3.1 MUDANÇAS CONTÁBEIS

Norma da lei societária

“Art. 177. A escrituração da companhia será mantida em registros permanentes, com obediência aos preceitos da legislação comercial e desta Lei e aos princípios de contabilidade geralmente aceitos, devendo observar métodos ou critérios contábeis uniformes no tempo e registrar as mutações patrimoniais segundo o regime de competência.

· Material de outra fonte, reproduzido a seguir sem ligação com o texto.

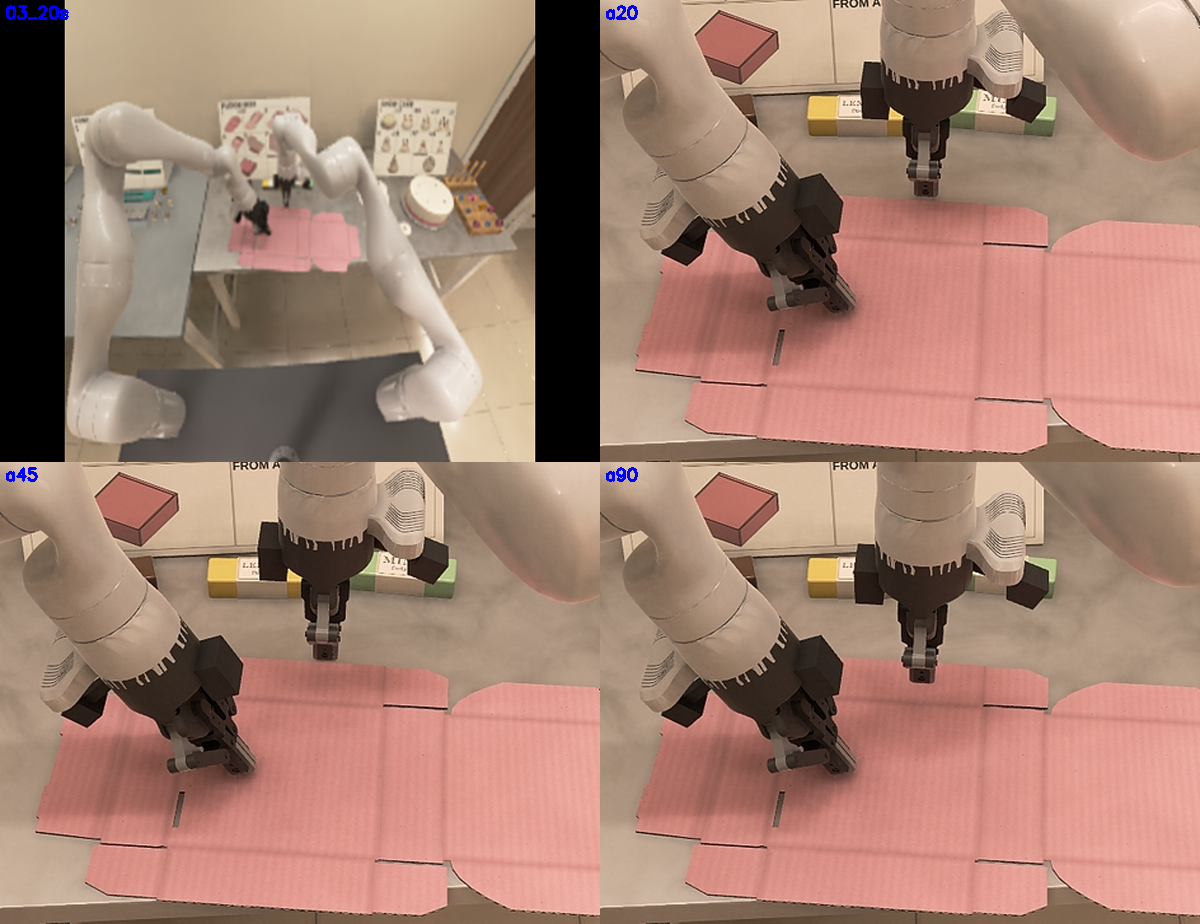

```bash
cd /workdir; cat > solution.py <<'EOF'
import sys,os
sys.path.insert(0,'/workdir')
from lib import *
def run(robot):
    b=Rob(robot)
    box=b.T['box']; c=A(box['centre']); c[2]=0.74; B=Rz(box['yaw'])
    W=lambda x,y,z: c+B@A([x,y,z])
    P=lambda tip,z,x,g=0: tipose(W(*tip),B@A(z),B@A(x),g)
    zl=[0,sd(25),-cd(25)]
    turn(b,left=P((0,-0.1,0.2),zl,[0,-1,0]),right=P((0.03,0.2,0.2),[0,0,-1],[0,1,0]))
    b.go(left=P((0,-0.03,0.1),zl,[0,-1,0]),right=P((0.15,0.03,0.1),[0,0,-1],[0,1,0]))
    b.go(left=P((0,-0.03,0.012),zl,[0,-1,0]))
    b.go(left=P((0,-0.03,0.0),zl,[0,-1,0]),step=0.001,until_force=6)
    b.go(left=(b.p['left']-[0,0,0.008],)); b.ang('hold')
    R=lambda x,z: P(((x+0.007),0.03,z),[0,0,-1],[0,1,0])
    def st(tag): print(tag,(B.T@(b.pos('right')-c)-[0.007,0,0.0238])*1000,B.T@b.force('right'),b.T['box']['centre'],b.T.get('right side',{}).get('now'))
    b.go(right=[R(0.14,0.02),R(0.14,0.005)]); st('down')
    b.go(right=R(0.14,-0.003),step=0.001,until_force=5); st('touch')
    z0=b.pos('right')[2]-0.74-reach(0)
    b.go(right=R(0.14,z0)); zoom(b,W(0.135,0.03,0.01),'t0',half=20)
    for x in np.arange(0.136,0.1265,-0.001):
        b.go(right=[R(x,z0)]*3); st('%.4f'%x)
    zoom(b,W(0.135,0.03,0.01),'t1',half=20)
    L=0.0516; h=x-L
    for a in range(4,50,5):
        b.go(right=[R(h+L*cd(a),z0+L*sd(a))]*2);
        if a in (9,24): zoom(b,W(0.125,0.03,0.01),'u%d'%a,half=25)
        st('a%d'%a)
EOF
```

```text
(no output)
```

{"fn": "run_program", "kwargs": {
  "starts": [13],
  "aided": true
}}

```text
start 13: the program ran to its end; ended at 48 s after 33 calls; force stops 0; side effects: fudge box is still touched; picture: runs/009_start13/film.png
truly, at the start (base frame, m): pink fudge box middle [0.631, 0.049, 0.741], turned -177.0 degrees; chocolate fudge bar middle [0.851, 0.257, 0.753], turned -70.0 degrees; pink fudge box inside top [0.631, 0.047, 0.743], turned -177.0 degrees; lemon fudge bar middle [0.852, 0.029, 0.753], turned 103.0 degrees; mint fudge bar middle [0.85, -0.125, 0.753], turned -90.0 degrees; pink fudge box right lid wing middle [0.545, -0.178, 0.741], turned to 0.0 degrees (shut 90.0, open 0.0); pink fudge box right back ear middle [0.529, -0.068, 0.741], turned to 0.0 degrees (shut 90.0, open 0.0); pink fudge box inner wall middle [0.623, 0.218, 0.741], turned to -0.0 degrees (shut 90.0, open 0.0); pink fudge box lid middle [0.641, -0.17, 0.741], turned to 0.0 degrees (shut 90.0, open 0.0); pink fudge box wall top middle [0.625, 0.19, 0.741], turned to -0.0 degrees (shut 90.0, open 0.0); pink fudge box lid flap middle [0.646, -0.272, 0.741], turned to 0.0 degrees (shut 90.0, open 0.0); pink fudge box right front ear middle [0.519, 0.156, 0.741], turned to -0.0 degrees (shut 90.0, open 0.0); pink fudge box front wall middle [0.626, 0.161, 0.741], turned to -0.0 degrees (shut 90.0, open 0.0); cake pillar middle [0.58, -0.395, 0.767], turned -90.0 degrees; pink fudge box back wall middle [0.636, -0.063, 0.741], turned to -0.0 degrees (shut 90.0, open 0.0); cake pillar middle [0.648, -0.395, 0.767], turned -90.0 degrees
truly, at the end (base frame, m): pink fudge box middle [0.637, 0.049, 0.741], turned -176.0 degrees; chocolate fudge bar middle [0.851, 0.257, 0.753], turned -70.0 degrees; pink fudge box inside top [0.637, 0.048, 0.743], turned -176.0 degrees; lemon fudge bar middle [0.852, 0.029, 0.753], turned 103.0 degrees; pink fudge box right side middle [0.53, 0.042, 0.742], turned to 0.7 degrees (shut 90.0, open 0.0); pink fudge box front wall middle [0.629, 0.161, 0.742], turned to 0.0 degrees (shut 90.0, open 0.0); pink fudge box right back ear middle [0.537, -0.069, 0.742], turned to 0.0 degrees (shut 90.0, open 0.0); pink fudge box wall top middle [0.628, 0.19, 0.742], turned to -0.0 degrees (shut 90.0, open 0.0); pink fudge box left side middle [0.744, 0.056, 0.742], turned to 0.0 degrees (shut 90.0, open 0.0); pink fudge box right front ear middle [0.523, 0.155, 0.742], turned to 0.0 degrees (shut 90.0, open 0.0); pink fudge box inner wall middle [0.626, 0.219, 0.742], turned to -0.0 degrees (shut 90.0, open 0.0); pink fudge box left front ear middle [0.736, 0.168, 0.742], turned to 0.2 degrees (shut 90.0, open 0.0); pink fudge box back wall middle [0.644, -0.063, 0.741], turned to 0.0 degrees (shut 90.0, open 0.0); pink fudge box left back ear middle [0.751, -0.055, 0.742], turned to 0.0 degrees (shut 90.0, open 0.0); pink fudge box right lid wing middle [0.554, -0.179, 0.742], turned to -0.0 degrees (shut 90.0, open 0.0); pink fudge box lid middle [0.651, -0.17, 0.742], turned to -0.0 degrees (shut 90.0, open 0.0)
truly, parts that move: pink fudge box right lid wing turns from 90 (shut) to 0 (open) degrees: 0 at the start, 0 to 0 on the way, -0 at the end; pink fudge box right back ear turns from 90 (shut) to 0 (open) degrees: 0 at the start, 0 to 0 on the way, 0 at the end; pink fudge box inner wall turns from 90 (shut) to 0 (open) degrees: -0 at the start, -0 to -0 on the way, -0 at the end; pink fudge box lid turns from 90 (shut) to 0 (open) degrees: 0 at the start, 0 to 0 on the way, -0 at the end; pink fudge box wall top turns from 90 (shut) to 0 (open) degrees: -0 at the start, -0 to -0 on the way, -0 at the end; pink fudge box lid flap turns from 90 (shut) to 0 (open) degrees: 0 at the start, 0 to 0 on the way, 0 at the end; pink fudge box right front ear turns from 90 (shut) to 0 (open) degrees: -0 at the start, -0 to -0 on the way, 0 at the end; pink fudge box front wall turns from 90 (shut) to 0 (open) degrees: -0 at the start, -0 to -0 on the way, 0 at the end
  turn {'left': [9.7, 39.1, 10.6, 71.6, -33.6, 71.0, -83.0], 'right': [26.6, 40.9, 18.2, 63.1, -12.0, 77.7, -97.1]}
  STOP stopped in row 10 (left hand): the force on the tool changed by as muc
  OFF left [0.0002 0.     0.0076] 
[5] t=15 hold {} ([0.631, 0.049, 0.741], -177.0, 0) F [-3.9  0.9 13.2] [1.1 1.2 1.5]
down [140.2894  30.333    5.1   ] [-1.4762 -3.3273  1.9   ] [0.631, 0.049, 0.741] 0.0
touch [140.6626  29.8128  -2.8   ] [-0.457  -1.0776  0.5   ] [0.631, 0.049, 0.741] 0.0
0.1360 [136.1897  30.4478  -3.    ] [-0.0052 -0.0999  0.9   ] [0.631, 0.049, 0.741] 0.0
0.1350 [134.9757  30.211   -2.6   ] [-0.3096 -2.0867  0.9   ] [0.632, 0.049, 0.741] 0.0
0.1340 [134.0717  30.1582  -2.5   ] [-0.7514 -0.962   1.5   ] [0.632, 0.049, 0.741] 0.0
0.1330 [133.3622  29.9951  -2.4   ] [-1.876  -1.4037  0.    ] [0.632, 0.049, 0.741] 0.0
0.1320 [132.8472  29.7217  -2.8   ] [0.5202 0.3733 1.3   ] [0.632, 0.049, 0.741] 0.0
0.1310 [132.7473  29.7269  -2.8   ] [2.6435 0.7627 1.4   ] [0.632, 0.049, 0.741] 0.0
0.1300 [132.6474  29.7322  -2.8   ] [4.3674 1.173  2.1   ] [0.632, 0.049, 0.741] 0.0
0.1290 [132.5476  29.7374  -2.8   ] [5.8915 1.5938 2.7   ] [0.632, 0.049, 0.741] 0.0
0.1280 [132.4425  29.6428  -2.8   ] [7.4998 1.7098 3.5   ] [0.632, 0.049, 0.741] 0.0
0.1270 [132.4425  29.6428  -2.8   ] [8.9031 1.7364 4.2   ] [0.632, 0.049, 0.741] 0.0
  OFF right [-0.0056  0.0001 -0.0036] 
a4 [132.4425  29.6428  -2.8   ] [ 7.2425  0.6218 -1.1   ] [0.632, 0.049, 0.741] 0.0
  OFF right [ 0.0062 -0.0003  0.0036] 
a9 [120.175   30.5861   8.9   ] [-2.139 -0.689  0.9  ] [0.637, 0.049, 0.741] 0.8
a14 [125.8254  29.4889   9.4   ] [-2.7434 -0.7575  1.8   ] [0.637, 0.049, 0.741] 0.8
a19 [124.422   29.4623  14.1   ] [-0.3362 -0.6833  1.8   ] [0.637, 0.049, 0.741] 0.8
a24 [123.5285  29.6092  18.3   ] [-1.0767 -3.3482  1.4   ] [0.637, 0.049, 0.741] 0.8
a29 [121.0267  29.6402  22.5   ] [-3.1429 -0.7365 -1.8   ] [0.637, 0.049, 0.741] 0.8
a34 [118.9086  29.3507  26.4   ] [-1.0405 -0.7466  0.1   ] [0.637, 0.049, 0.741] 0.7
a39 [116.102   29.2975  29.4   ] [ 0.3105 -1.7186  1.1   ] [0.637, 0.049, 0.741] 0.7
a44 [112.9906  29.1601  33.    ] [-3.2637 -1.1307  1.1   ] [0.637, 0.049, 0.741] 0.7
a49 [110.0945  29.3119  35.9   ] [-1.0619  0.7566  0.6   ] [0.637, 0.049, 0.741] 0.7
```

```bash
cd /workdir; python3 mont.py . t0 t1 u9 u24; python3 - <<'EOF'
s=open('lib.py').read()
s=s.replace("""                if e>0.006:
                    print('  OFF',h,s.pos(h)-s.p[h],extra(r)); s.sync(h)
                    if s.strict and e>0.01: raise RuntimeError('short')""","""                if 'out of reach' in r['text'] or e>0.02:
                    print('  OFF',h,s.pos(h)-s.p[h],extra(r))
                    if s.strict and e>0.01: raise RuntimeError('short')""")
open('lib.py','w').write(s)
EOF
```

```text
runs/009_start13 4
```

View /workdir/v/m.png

§ 1 As demonstrações financeiras do exercício em que houver modificação de métodos ou critérios contábeis, de efeitos relevantes, deverão indicá-la em nota e ressaltar esses efeitos.” o

As mudanças contábeis são relacionadas com alterações de estimativas contábeis (por exemplo, mudança na vida

útil de bens do ativo imobilizado para fins de depreciação) e com alterações de princípios contábeis (por exemplo, mudança na metodologia de valorização dos estoques, ou seja, do método do custo médio para o método do primeiro a entrar é o primeiro a sair).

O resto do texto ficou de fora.